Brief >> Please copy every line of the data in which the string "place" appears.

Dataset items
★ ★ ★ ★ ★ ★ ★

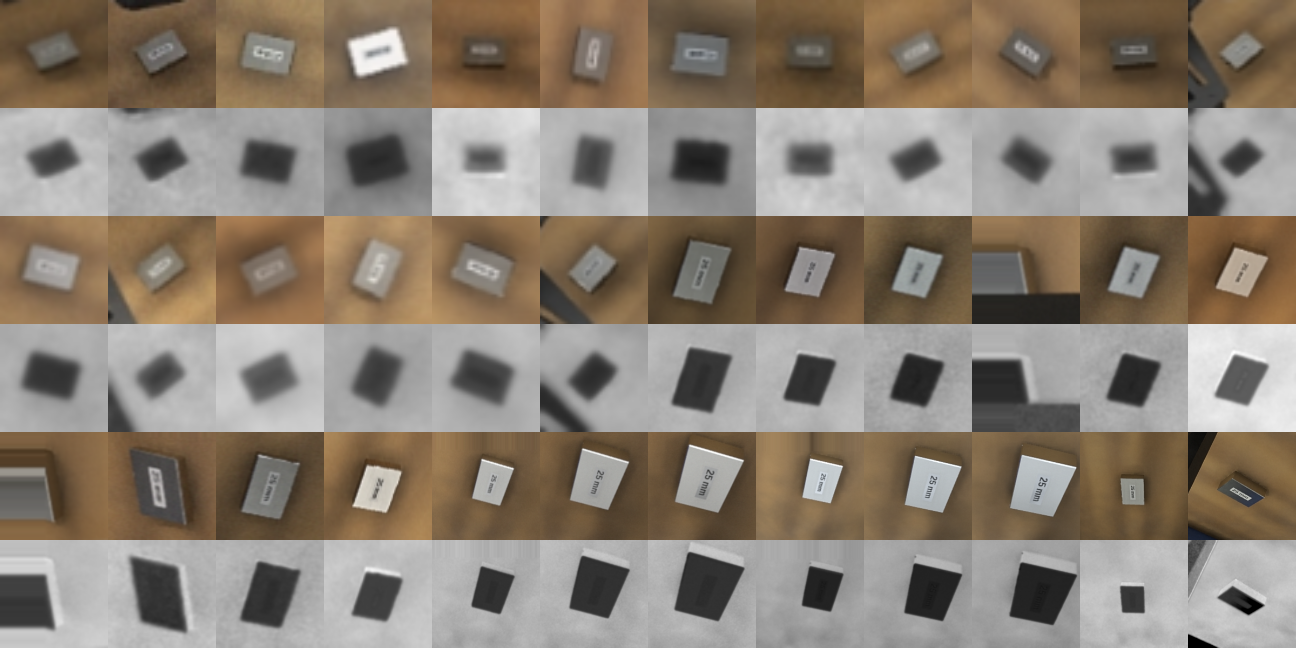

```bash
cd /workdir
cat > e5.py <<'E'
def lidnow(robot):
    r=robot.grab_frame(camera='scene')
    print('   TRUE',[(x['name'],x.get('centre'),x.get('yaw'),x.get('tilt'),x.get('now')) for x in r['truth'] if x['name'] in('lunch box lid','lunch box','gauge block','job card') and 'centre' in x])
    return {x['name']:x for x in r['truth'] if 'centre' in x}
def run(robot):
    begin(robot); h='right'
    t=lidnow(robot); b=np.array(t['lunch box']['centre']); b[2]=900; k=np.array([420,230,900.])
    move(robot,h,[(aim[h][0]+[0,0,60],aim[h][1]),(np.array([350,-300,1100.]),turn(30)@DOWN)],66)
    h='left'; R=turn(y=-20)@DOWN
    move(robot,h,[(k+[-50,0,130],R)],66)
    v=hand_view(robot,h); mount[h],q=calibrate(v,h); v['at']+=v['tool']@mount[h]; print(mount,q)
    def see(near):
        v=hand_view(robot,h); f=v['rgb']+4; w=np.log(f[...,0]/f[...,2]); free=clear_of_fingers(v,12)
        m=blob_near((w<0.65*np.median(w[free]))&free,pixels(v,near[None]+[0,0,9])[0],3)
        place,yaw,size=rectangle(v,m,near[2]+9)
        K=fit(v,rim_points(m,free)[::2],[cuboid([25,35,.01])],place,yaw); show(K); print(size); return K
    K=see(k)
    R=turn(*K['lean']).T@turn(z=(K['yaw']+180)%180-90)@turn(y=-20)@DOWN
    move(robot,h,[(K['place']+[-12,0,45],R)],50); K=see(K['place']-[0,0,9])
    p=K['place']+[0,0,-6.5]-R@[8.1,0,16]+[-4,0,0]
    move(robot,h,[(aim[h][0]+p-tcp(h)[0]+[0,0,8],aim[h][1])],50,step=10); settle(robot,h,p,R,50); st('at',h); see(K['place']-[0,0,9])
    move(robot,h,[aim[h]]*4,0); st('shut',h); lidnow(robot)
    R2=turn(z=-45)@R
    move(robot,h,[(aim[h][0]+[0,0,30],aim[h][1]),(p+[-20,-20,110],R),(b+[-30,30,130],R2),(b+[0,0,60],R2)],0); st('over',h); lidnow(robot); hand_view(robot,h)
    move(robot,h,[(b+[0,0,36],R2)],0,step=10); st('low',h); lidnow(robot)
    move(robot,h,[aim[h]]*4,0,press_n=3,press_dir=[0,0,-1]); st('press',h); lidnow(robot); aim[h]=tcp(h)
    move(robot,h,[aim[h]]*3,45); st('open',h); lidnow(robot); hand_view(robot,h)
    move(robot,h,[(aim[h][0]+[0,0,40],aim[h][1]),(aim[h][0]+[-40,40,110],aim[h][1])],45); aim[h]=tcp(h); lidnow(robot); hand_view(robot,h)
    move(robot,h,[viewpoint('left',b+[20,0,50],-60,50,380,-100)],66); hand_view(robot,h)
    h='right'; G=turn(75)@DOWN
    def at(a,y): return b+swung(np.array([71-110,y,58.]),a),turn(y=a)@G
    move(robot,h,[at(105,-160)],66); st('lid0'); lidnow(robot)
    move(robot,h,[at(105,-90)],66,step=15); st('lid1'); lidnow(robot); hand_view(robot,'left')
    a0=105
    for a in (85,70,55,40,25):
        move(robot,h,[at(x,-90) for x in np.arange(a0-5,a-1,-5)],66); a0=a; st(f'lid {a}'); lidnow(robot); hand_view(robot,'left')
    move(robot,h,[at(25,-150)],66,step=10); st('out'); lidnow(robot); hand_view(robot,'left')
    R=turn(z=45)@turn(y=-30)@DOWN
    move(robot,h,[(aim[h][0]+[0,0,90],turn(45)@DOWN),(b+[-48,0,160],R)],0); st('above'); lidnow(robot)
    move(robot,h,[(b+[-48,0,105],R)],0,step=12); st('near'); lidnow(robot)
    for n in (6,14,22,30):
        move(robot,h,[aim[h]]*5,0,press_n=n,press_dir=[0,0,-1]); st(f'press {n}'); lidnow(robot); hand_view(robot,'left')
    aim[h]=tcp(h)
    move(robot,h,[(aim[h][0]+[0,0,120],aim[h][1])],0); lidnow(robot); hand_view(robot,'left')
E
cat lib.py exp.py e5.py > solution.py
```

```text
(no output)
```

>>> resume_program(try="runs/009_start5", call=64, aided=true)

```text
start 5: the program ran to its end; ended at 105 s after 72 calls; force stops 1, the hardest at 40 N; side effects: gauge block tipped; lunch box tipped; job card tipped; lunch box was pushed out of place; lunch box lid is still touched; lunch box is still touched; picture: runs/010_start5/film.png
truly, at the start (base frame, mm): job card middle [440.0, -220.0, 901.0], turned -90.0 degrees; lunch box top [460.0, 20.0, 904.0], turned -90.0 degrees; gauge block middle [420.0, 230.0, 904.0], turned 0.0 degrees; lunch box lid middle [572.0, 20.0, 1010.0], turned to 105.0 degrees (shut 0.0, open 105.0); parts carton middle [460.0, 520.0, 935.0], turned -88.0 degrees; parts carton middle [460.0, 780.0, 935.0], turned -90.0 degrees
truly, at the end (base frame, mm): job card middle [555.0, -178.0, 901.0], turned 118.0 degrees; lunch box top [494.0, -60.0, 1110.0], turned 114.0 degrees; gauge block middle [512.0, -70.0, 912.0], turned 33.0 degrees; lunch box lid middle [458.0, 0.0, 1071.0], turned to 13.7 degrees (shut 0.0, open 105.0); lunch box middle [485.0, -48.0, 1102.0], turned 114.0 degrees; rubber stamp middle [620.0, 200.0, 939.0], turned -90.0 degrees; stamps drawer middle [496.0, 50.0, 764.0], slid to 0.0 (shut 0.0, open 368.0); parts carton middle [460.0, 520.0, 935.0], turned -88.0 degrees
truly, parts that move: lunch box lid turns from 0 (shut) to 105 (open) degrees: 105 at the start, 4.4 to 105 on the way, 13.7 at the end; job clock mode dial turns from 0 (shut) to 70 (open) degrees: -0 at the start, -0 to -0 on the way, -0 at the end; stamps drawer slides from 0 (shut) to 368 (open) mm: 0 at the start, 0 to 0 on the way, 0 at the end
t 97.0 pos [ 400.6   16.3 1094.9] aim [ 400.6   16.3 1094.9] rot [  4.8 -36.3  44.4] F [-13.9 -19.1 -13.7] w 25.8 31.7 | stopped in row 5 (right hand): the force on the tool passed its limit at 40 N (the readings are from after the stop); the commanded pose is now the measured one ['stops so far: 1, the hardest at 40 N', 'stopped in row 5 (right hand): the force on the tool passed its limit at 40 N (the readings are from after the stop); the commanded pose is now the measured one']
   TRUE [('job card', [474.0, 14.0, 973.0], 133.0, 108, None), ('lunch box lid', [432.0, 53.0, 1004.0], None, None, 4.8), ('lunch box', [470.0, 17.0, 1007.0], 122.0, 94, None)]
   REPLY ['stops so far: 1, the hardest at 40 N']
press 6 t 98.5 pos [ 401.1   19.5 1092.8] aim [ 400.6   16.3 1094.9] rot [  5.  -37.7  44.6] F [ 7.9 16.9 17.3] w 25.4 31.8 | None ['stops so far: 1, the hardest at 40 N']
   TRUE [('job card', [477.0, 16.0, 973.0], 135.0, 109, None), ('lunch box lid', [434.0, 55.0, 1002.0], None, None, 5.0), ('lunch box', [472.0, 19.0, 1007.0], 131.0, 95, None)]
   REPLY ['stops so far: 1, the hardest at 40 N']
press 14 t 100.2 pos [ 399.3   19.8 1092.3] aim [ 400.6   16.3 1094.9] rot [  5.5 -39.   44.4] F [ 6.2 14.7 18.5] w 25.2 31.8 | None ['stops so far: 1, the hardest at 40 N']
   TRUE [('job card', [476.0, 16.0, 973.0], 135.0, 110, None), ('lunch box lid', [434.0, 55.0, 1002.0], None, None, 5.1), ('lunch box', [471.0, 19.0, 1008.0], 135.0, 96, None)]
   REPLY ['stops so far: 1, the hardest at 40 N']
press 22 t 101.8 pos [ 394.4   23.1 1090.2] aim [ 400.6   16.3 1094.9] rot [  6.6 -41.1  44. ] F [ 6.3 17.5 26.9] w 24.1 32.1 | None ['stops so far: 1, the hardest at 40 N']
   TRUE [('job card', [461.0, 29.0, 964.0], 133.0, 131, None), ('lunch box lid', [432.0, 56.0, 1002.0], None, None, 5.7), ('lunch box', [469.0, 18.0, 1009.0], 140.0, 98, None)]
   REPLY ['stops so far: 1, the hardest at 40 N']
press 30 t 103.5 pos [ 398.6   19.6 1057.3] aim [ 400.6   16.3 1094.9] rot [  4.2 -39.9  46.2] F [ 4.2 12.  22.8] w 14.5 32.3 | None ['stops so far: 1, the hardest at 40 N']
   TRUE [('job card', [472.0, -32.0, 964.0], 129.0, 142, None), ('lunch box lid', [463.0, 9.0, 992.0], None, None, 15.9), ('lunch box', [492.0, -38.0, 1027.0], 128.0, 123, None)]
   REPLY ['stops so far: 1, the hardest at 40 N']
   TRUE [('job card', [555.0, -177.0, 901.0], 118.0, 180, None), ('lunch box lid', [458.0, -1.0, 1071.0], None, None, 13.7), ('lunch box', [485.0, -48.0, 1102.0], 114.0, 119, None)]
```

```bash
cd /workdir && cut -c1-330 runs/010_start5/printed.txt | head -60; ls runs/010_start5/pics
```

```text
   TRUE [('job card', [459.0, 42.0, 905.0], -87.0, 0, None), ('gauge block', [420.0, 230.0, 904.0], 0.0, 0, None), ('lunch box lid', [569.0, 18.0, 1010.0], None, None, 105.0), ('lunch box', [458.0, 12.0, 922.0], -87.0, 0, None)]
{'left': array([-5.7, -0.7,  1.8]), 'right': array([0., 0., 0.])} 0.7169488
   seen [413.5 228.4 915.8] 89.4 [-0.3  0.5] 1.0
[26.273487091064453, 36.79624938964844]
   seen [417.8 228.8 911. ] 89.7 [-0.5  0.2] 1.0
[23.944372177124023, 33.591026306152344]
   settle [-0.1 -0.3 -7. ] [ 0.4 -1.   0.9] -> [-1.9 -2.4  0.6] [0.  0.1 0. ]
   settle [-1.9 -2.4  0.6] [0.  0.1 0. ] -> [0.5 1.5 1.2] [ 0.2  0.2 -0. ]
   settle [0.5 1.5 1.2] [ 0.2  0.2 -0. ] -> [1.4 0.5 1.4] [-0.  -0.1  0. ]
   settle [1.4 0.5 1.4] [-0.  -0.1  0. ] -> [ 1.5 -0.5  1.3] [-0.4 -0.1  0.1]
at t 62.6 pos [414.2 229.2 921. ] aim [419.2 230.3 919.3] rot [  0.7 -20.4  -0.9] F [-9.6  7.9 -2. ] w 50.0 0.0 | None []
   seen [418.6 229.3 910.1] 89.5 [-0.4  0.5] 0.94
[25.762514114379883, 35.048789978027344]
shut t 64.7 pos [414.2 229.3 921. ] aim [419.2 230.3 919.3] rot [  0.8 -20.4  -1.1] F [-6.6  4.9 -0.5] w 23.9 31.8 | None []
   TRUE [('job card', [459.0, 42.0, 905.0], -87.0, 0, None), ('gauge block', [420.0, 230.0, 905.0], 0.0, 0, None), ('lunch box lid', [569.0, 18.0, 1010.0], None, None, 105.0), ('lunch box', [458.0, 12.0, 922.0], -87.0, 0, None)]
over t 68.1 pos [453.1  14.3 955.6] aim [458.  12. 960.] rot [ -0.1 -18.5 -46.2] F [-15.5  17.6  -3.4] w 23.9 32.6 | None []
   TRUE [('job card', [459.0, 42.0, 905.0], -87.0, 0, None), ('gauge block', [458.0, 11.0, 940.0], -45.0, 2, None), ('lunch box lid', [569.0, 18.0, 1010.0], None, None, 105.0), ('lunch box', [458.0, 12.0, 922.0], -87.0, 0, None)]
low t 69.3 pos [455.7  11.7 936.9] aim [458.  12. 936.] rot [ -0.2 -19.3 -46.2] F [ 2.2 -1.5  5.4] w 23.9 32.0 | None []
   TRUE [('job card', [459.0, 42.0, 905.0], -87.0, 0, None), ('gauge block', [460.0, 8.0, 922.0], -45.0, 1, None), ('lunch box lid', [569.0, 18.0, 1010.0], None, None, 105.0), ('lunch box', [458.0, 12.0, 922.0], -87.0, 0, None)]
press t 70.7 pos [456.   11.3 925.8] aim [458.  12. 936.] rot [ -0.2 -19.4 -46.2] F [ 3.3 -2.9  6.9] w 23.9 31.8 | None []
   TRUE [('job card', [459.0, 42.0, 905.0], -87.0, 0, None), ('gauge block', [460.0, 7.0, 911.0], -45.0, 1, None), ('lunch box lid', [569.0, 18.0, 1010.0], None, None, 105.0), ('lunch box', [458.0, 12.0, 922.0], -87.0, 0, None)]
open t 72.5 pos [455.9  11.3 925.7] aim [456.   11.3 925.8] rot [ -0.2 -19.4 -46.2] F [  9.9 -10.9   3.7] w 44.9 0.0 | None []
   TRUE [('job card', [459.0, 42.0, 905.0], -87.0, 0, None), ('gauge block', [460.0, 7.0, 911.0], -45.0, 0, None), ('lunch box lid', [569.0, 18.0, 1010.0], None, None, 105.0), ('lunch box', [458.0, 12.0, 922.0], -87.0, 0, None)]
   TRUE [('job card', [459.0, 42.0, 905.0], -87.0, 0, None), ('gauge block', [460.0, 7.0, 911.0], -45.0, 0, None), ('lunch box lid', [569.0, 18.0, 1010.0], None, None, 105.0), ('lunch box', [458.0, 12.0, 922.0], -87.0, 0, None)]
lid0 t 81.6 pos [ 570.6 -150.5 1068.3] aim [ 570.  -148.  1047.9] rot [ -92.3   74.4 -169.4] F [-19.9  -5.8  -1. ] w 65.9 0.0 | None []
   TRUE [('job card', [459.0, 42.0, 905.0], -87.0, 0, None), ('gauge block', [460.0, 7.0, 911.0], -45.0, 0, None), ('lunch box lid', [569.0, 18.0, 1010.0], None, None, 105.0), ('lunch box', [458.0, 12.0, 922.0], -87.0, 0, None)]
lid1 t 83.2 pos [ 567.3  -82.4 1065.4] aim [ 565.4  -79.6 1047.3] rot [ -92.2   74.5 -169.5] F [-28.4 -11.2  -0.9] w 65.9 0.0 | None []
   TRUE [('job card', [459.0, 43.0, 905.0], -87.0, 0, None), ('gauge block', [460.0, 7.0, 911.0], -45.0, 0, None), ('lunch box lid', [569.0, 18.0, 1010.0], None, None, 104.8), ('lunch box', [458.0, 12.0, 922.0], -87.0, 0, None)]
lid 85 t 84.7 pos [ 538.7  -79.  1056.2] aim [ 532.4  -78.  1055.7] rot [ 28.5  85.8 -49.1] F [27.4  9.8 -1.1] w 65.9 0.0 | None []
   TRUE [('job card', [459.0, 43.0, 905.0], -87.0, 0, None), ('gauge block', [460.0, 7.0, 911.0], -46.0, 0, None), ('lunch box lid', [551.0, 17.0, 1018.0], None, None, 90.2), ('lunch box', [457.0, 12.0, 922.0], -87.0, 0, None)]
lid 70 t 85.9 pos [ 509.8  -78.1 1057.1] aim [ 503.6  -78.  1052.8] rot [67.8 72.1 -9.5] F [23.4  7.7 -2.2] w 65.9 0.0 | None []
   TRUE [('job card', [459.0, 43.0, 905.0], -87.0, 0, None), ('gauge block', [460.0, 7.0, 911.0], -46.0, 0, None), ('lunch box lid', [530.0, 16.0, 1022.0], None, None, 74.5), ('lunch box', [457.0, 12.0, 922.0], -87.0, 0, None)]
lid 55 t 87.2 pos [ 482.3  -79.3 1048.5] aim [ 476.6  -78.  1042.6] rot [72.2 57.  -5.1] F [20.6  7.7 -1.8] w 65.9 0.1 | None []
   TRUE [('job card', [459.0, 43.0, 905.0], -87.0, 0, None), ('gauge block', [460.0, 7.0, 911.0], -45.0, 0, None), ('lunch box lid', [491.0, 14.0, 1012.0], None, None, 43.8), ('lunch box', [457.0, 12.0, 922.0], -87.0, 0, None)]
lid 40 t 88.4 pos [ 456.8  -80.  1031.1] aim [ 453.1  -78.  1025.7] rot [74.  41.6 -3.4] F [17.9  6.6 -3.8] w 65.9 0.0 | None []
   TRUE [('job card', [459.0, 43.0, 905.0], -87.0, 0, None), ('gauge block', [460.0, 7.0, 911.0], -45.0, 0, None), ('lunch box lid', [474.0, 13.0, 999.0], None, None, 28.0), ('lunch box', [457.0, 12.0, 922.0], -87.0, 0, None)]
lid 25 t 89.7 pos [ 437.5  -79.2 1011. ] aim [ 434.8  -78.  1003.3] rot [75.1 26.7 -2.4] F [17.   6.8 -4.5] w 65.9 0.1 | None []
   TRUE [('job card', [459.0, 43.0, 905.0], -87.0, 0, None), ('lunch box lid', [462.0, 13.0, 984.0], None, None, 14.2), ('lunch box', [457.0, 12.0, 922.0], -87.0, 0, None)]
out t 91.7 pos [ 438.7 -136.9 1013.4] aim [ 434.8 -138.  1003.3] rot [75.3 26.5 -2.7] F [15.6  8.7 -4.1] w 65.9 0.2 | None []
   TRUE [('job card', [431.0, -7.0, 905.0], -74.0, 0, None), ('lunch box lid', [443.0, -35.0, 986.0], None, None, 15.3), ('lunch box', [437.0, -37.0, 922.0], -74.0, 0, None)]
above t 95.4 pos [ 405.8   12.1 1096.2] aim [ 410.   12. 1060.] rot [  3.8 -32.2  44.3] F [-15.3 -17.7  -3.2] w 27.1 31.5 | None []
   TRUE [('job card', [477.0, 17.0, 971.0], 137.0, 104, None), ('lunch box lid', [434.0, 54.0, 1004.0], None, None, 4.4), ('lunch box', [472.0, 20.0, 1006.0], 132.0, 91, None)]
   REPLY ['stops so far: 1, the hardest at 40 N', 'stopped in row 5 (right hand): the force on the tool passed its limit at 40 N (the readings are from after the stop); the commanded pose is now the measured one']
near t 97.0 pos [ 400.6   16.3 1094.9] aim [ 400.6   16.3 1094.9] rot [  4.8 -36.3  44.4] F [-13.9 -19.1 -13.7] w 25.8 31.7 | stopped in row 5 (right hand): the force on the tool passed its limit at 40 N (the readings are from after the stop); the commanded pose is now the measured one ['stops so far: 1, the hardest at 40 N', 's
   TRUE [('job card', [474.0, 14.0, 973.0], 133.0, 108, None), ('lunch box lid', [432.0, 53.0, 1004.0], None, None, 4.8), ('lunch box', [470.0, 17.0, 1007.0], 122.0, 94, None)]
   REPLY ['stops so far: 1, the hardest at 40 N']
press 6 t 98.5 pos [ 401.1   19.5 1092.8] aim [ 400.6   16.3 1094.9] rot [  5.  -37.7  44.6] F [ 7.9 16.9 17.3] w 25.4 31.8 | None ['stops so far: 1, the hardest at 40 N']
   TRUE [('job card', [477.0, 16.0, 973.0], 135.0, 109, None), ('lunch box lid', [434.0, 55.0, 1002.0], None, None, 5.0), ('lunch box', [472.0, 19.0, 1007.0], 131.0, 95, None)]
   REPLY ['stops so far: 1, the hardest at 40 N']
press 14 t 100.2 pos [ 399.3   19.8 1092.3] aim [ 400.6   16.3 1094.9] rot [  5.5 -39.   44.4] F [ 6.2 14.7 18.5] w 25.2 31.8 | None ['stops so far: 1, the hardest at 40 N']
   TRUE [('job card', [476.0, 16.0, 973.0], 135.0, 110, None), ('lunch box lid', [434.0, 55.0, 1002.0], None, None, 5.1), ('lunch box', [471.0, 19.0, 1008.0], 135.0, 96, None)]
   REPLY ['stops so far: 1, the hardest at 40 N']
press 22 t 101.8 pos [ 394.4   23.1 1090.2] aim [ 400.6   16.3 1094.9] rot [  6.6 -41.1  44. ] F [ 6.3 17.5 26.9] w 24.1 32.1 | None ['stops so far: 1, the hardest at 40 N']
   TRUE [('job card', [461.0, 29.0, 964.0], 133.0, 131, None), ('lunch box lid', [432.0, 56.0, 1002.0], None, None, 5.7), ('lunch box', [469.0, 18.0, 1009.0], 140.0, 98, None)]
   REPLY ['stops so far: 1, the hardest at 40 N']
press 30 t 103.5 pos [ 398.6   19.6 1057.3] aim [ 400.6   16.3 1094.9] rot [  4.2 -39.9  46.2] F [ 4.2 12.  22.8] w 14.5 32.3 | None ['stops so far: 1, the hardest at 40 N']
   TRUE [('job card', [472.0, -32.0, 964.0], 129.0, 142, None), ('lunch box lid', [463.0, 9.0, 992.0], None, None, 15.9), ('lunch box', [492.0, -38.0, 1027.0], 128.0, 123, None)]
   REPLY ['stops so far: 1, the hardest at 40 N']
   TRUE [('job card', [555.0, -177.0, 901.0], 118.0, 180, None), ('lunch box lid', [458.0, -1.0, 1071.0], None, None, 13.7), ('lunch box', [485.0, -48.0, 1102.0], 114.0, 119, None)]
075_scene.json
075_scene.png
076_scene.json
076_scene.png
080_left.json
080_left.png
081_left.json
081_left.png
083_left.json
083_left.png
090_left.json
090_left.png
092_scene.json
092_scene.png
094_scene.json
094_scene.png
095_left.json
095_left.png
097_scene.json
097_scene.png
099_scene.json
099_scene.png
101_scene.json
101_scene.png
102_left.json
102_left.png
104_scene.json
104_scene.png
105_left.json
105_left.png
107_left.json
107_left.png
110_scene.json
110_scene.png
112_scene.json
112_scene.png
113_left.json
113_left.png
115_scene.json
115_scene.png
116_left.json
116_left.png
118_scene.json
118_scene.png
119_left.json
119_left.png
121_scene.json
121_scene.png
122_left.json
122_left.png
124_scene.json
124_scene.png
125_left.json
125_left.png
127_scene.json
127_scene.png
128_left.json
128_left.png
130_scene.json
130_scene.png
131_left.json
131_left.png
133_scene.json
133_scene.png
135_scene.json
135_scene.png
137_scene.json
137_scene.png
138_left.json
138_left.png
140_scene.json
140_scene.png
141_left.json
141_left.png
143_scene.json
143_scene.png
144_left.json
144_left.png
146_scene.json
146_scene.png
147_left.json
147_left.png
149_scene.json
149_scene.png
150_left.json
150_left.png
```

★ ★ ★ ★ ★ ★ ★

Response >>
        place,yaw,size=rectangle(v,m,near[2]+9)
        K=fit(v,rim_points(m,free)[::2],[cuboid([25,35,.01])],place,yaw); show(K); print(size); return K
    move(robot,h,[(K['place']+[-12,0,45],R)],50); K=see(K['place']-[0,0,9])
    p=K['place']+[0,0,-6.5]-R@[8.1,0,16]+[-4,0,0]
    move(robot,h,[(aim[h][0]+p-tcp(h)[0]+[0,0,8],aim[h][1])],50,step=10); settle(robot,h,p,R,50); st('at',h); see(K['place']-[0,0,9])
start 5: the program ran to its end; ended at 105 s after 72 calls; force stops 1, the hardest at 40 N; side effects: gauge block tipped; lunch box tipped; job card tipped; lunch box was pushed out of place; lunch box lid is still touched; lunch box is still touched; picture: runs/010_start5/film.png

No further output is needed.